Dynamic simulation of semi-active suspension systems for durability analysis

The benefits of vehicles with semi-active suspension systems have been widely accepted, mainly for improvement in ride and handling, over the passive system.
However, the durability of the suspension components resulting from this implementation received very little attention. Therefore, this research aims to examine
the effect of employing a selection of semi-active control strategies on the components' durability. To achieve this early in the design cycle, accurate representations of the load histories must be generated as these histories are the prerequisite in predicting fatigue life. This requires an alternative modelling and simulation approach capable of
combining the complexity of vehicle suspensions with semi-active controller models, and at the same time capable of maintaining accurate dynamic responses.

In realizing this objective, a multi-body cosimulation approach has been proposed to predict these loads.
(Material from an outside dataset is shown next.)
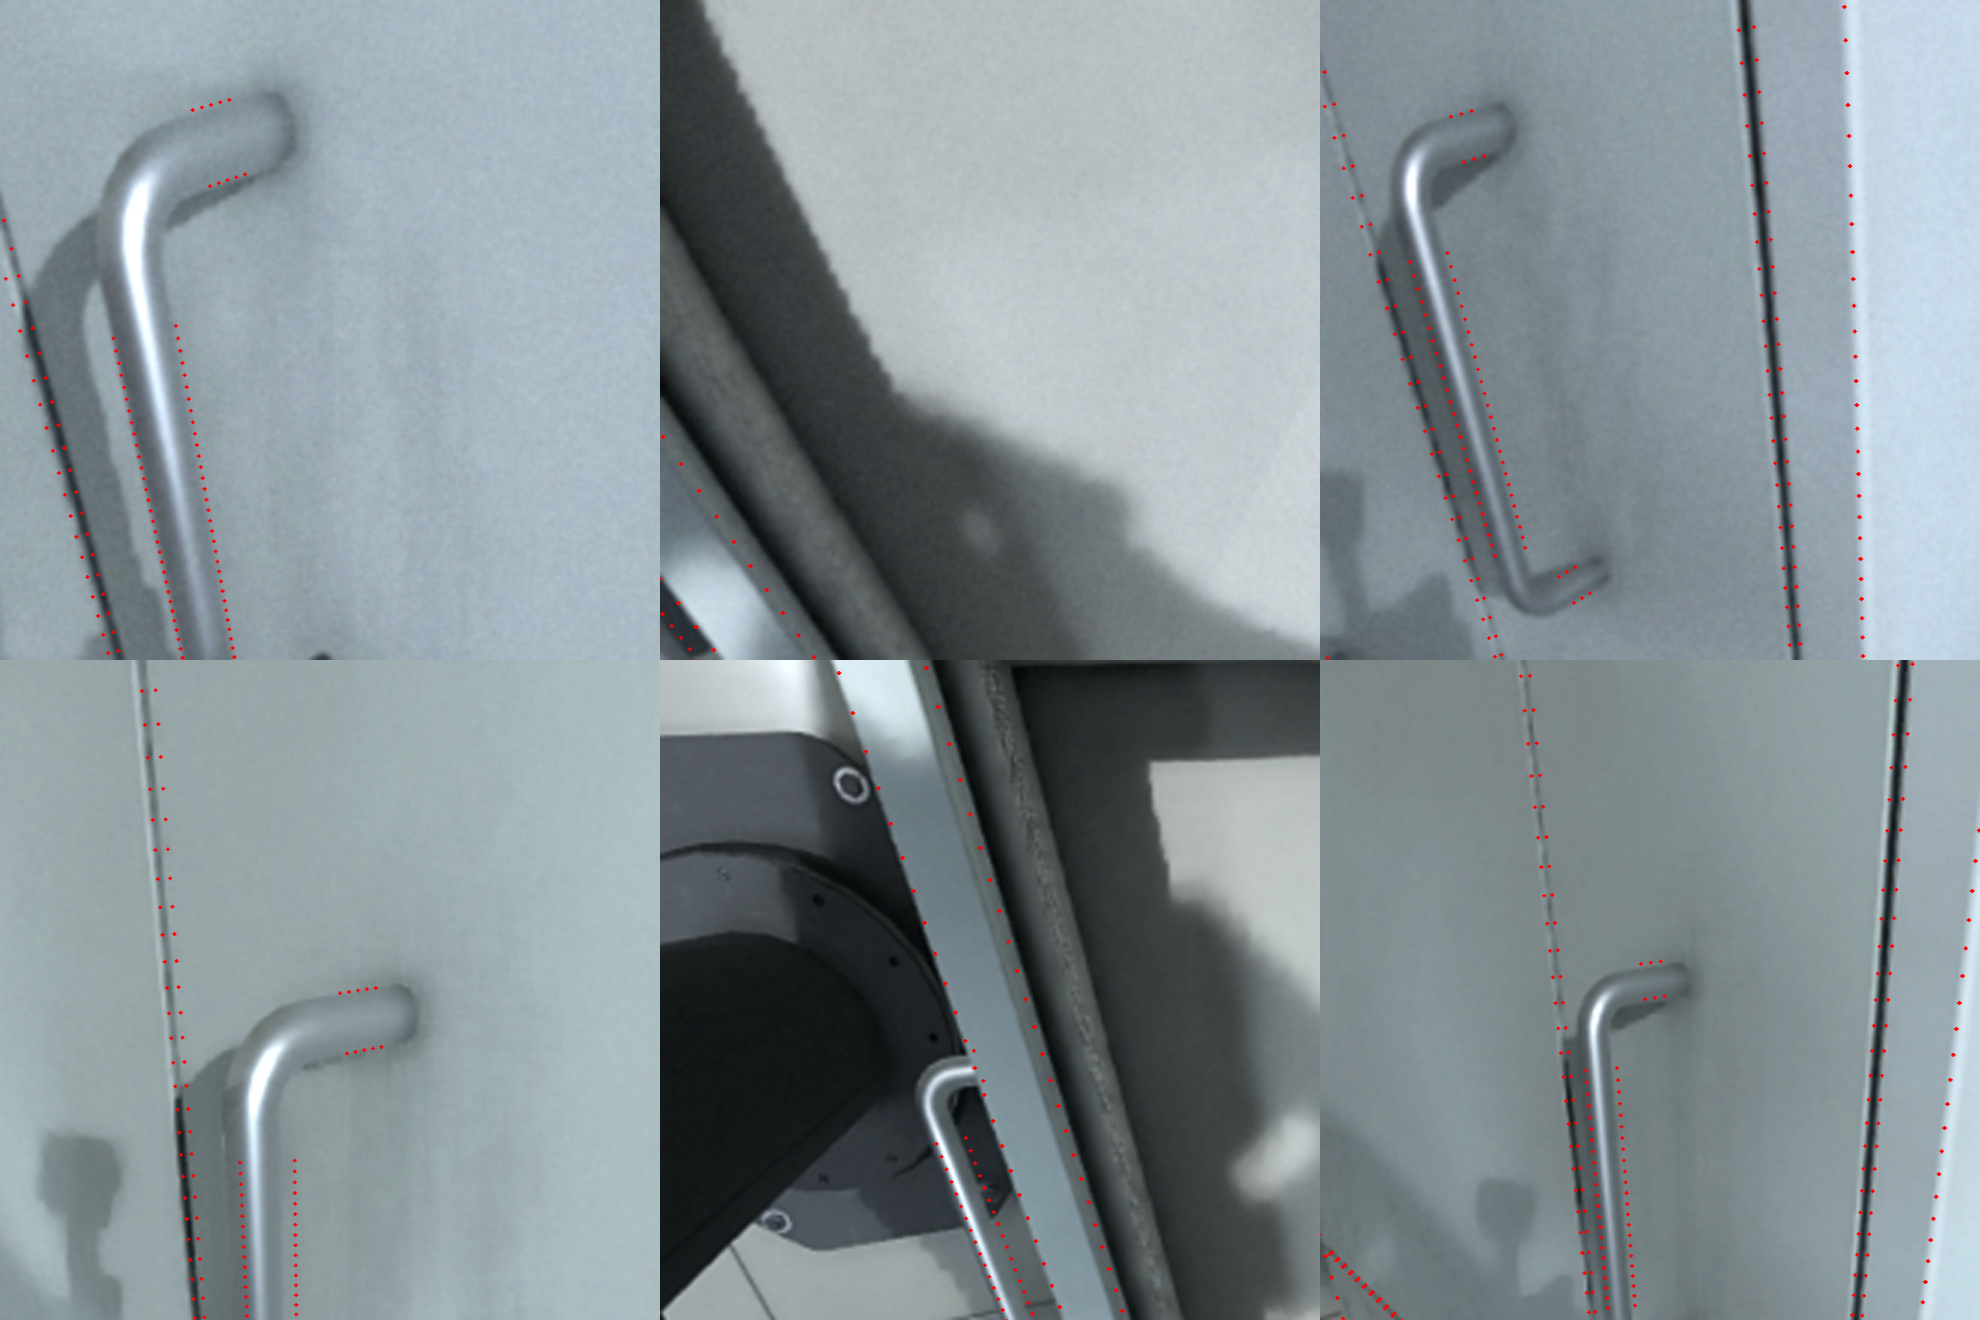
Initially, efforts are centred on verifying the proposed method against conventional modelling and simulation techniques. This is followed by the evaluating the responses of vehicle suspension models of different complexities fitted with a selection of semi-active control strategies when subjected to transient and random road inputs. In an attempt to demonstrate the flexibility of MBS cosimulation, a magnetorheological damper model derived from experimental data is introduced,in which its dynamic
characteristics and dynamic response are examined.

It is concluded that the proposed method is capable of producing reasonably accurate load histories but at the expense of increasing solution time. Evaluation of the durability of a lower suspension arm of a multi-purpose
passenger vehicle suggested that the two state
semi-active strategies with skyhook damping control produced shorter fatigue life than from the conventional passives suspension systems.